Guy Anker of Moneysavingexpert.com

Guy Anker, deputy editor of the Money Saving Expert website, said it had seen more inquiries from people about different kinds of investing as rates for traditional savings accounts had dropped even lower from a low base during the pandemic.

"If there's one thing for you to consider when it comes to investing, it's risk," he said.

"Sometimes there's potential to make lots of money, but you can lose some or all of your money, never lose sight of that. Make sure you only invest money you can afford to lose and do your research before going ahead with it."

He said it was important people considered what kind of investment, if any, might be right for them, as there were numerous options.

'Not a way to make quick cash'

"A lot of people start out with funds. This is typically where a fund manager will run a fund of money for lots of people.
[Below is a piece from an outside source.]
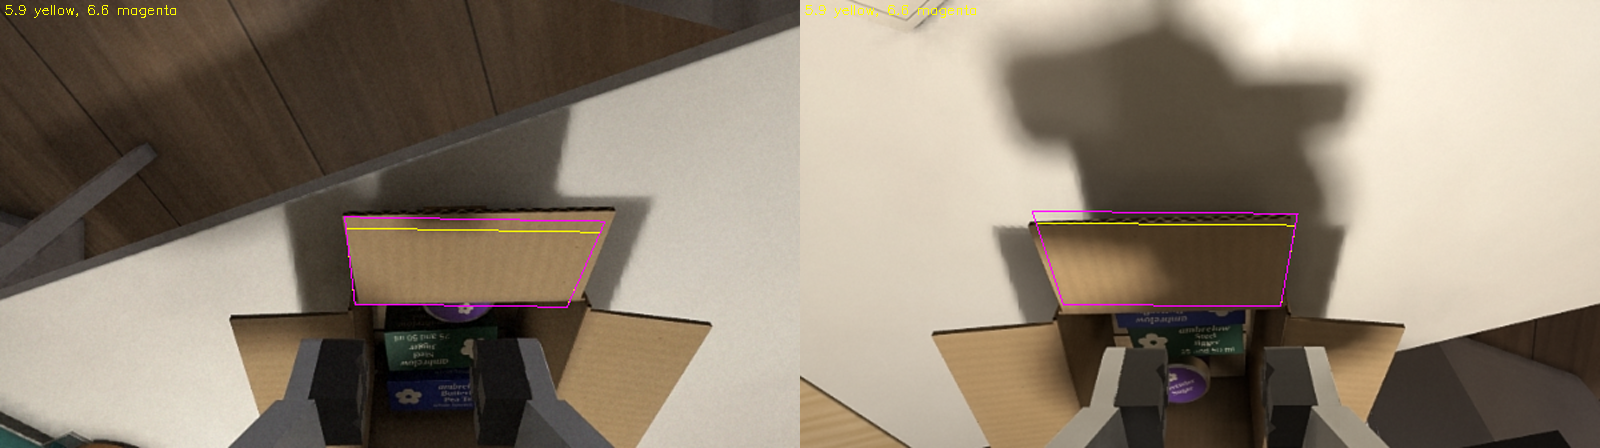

They are going to spread that risk among lots of types of shares - maybe different commodities, maybe corporate bonds, gilts, shares, they could go into art - who knows?

"But funds are a good way to start because somebody else is doing a lot of the leg work for you."

He said it was also important not to put all your eggs in one basket and to be aware that you cannot necessarily access your money as quickly and easily as with a savings account if it's invested.

"Linked to that, it's normally best to save for the long-term. Investing shouldn't be seen as a way to make quick cash."